さて彼の作品「ビッグチェンジズ」(2002年及び2004年 エッチング)

は氷山の崩壊過程を一枚のエッチング板を使用し一面ずつ完成させ、プリントし、その上に次の面を書き込む手法を用いて表現したものです。
左から右に,氷山が溶けていく過程がわかります。前の面との継続性が部分的に見て取れます。


最初の姿

1998年に作者が南極へ旅して,生まれたものです。オーストラリアの南極基地モーソンとデイヴィスで構想されたたくさんの作品の中の代表的な一つです。氷山は崩壊過程で,ある瞬間に上向きの氷山が逆転し,今まで海中にあった部分が海上に現れるという信じられないような光景が出現するそうです。そしてそれに遭遇した驚きを作者は熱心に語ってくれました。7枚の連作であるこの作品の完全なコレクションは東工大とオーストラリア国立美術館にあります。具象的ではありませんが,むしろその抽象性から様々な思いが湧き上がってきます。

溶けていきます

この一連の作品は東工大の西9号館のホールで鑑賞できます。
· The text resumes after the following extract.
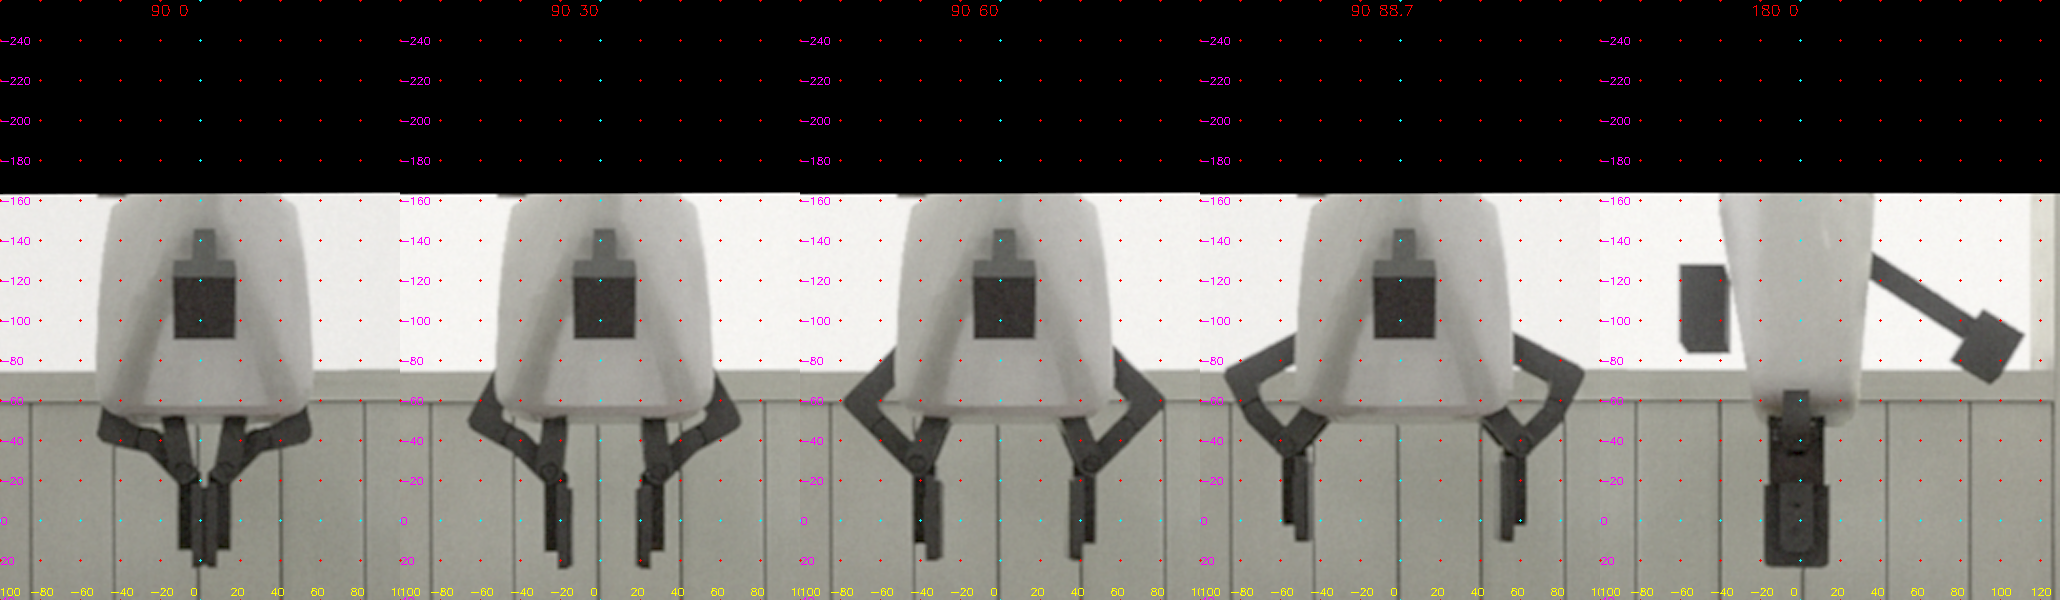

平日の昼間。 暗い時はライトつけた方が良い


東工大本館

私は

次の絵のように、もし南極に存在する一つの石がこの氷山を見たら全く異なった光景が広がるのではないかと想像します。

氷山はひょっとしたら3000万年前にできた氷床と関連を持った何百万年前の氷を含んでいるかもしれません、それに秘められた、エネルギーまたは振動は遥か太陽、金星、木星、月とも共鳴し合い そして近くの氷山ともコミュニケーションをとっている、もちろん海水下に沈んだ部分から強烈な力を出しています。


この光景は 最初に掲げた、人間の視覚が捉えたものとは全く異なるのではないでしょうか。私たちの認識は本当に限られていると思いました。